Перенесение того, что знаешь по себе, на чужую жизнь. Сначала об этом не думаешь, и свое кажется только своим. Я привязывался к каким-то мелочам — цветному карандашу, черной палочке туши, иллюстрации в книге, почтовой марке с острова Борнео. И казался себе не таким, как другие, — хотя бы потому, что они равнодушно проходили мимо восхищавших меня предметов. Теперь я знаю: тогдашние мои ощущения называются любовью, ведь Эрос далеко не всегда влечет нас к одним лишь человеческим существам. Еще я понял, что Эрос имеет власть над всеми нами. Те, кого меньше всего можно в этом заподозрить, — старушки, нищие, прикованные к постели больные — свято хранят свой маленькие сокровища, свои талисманы, для них это все поэзия, то есть поэты не только те, кто пишет. В 1917 году в Дерпте у одного русского мальчика были стеклышки, с помощью которых он показывал мне, шестилетнему, фокусы. Когда он вместе со своим сокровищем возникает в моей памяти, я раздумываю о дальнейшей его, неведомой мне судьбе.

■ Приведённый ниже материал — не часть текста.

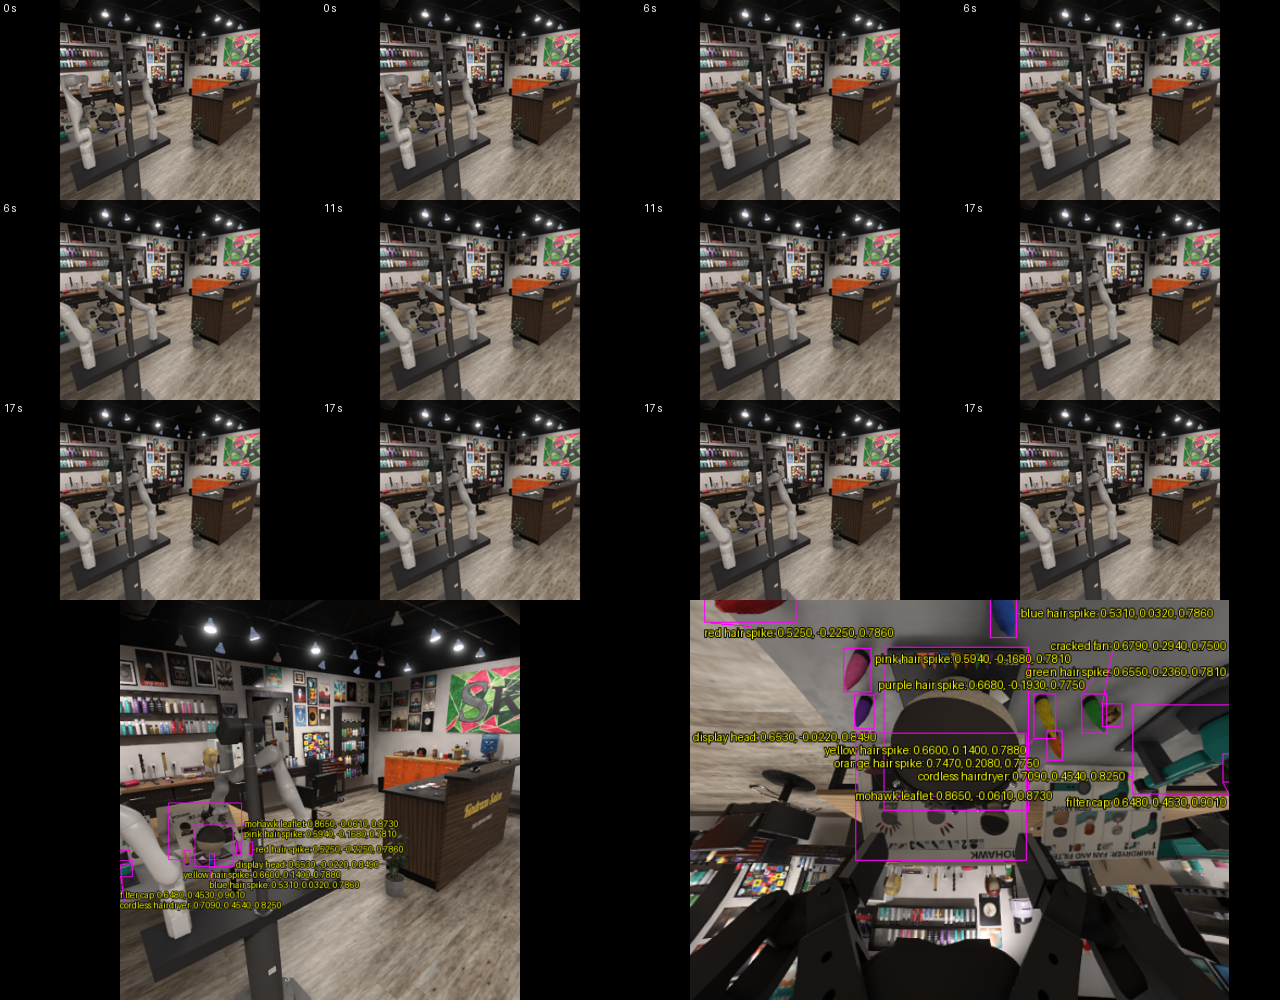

Она была любовницей могущественного короля и потому удостоилась упоминания в энциклопедиях. Король — в огромном парике и шелковых чулках, эдакий блистающий коротконогий Юпитер — похитил ее девственность, когда ей было шестнадцать лет, и, вознесенная до высокого ранга официальной фаворитки, годами моля Бога о прощении ей греха похоти, она родила королю четверых детей. Оттесненная на второй план, вынужденная делить благосклонность короля с другой придворной дамой, она долго добивалась разрешения удалиться от двора. Наконец в возрасте тридцати лет ушла в монастырь кармелиток, где приводила свои дни в молитвах и сочинении религиозных трактатов. Одна моя современница из города Финикса в Аризоне, переживавшая кризис после разрыва любовных отношений, прочла биографию фаворитки, и ее мысли по этому поводу могли бы стать темой рассказа.
Карлик Валентий проводил целые дни в кресле перед окном, выходившим на оживленную улицу. Иногда своими изуродованными артритом пальцами он брал перстень — дар короля, единственное свидетельство того, что некогда он славился при дворе своими бесчисленными проделками, забавными дурачествами, неожиданными рифмами, остроумными репликами. Теперь он почти ничего уже не помнил и просто не понимал, как все это ему раньше удавалось.
Он смотрел на идущих мимо мужчин и женщин, разглядывал их одежду, наблюдал за движениями — у кого манерными, у кого небрежными — и представлял их себе в разных обстоятельствах, сопровождал их до самого дома, до спальни, где зеркала и кровати, видел в своем воображении их наготу, их любовные игры, ласки, ссоры, восклицания. Он завидовал их нормальной жизни, каковой никогда не знал, счастью взаимной любви, теплу семейной обыденности, гордости отцовства, детским рукам, обнимающим за шею, всему тому, в чем ему было отказано. Он завидовал им, но теперь иначе, чем в былые времена, — к зависти не примешивался гнев. Напротив, теперь ему казалось, что они заслуживают беспрерывного восхищения, потому что очень счастливы, хотя и не подозревают об этом. И в конечном счете мир не так уж плохо устроен, раз только немногим, таким, как он, по Божьей воле написано на роду быть изгнанными с многоцветного упоительного празднества.
Он долго бунтовал против своей судьбы, и это шло на пользу его острому языку, которого как огня боялись придворные. Но в сущности — как-то раз сказал он себе — нельзя утверждать, что со мной обошлись несправедливо или справедливо. Просто Творца, когда он лепил мое тело из глины, постигла неудача, и мне некому мстить за то, что мое существование — лишь видимость жизни. Пусть же я умру прежде, чем мне вздумается нарушить своими сетованиями миропорядок.